Tomorrow at 1 p.m. at Bradley Beach Park in Asbury Park journalists from three of Gannett’s New Jersey publications – the Asbury Park Press, Courier News, and Home News are rallying to prevent cuts to local news coverage and demand a contract with a living wage for journalists.

In the last four years, as the need for authenticated local news has been demonstrated over and over, Gannett cut its workforce in half. In just the past year, CEO Mike Reed has doubled down on this strategy firing more than 600 employers or nearly one fifth of the journalists’ jobs in just the past year.

“Even amid these cuts, Gannett has handsomely compensated its corporate leadership, paying out lavish bonuses to its executives, including a $1.2 million bonus to their CFO for his ‘sacrifices during the pandemic’ and a 2021 salary of $7.74 million to CEO Mike Reed (160 times the median salary of a Gannett worker),” according to union press release. “Gannett also continues to spend huge sums on union-busting law firms while violating labor and wage and hour laws, paying poverty wages, slashing newsroom staff and failing on diversity goals.”
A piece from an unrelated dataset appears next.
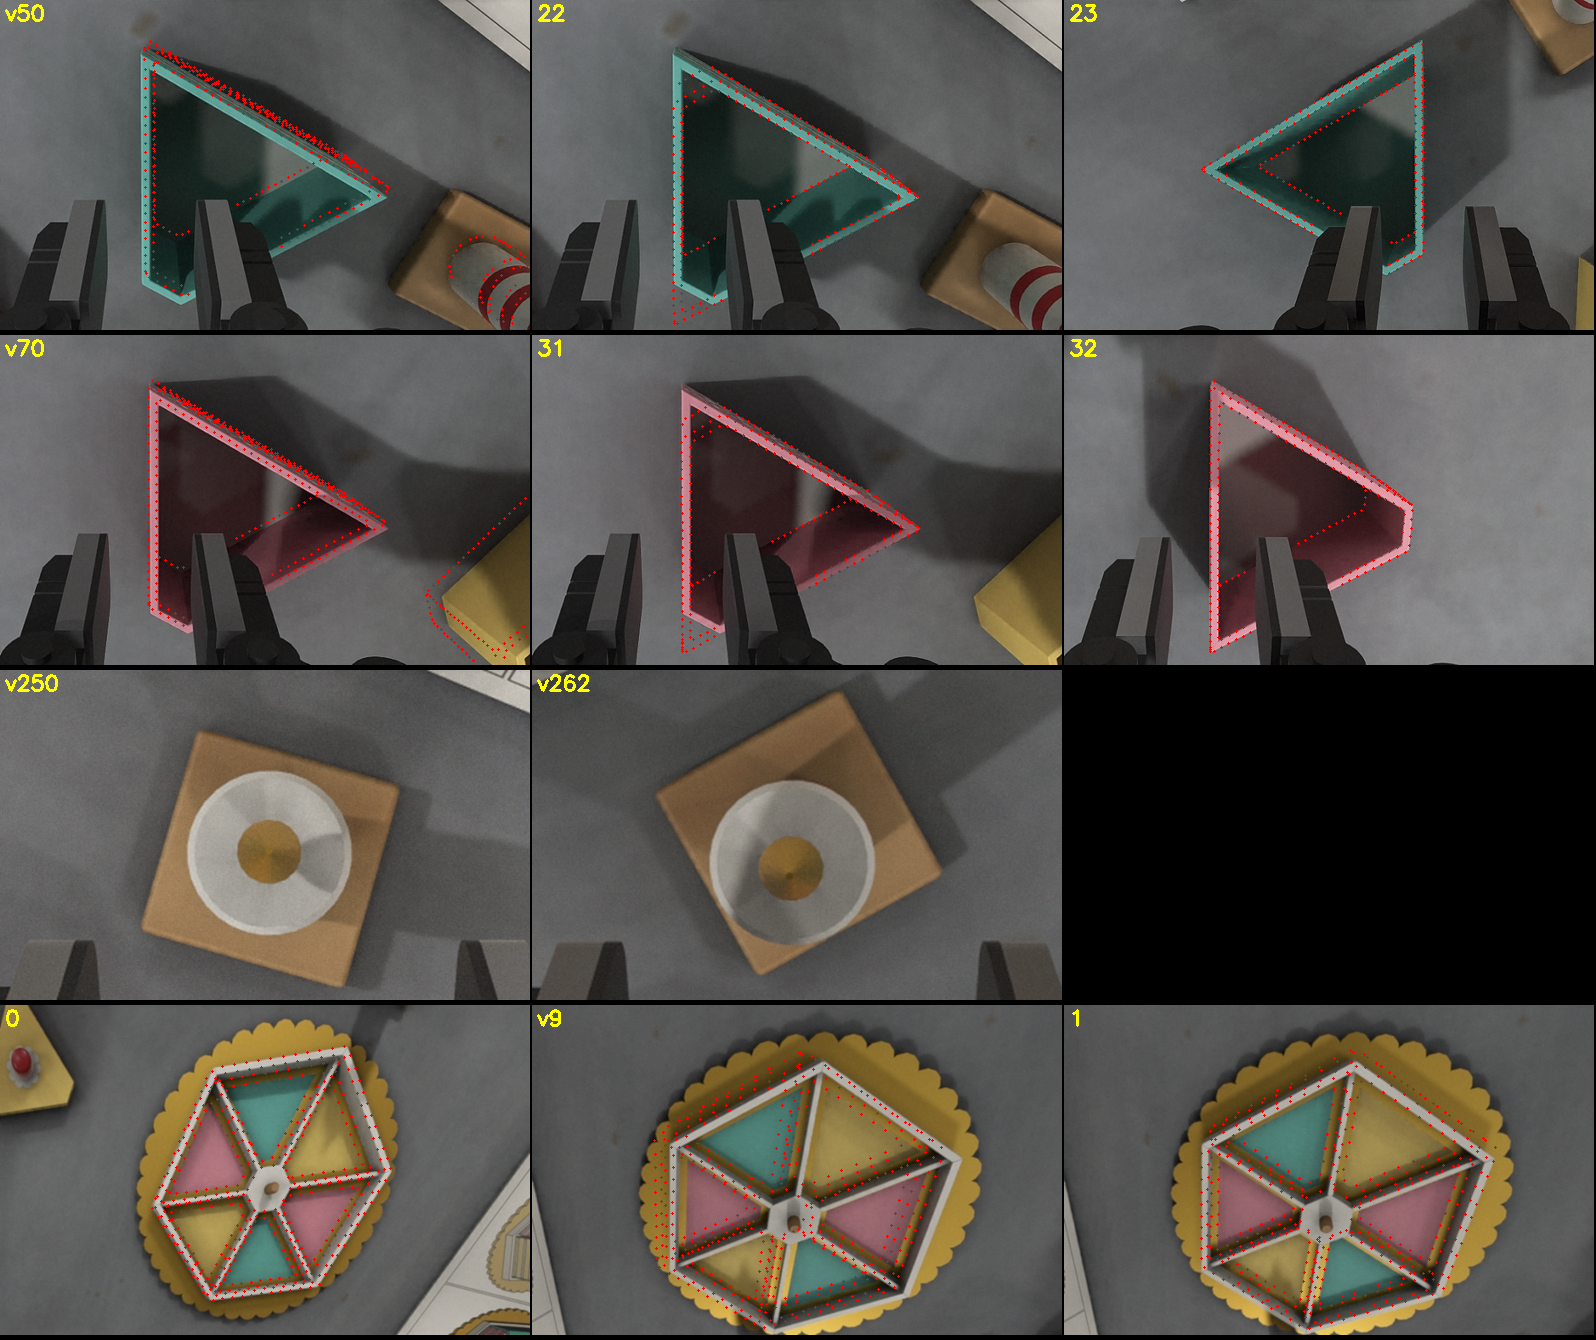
Throughout the pandemic, it was reporting in newspapers like the Asbury Park Press that chronicled the sacrifice of our first responders, healthcare personnel and other essential workers. It held up a mirror to our state government’s struggle to protect our loved ones in congregant care facilities.

Whether it be a once in a lifetime mass death event, or the challenges posed by the climate crisis, a well-informed population clued into local conditions around them is the essential foundation of a durable civil defense.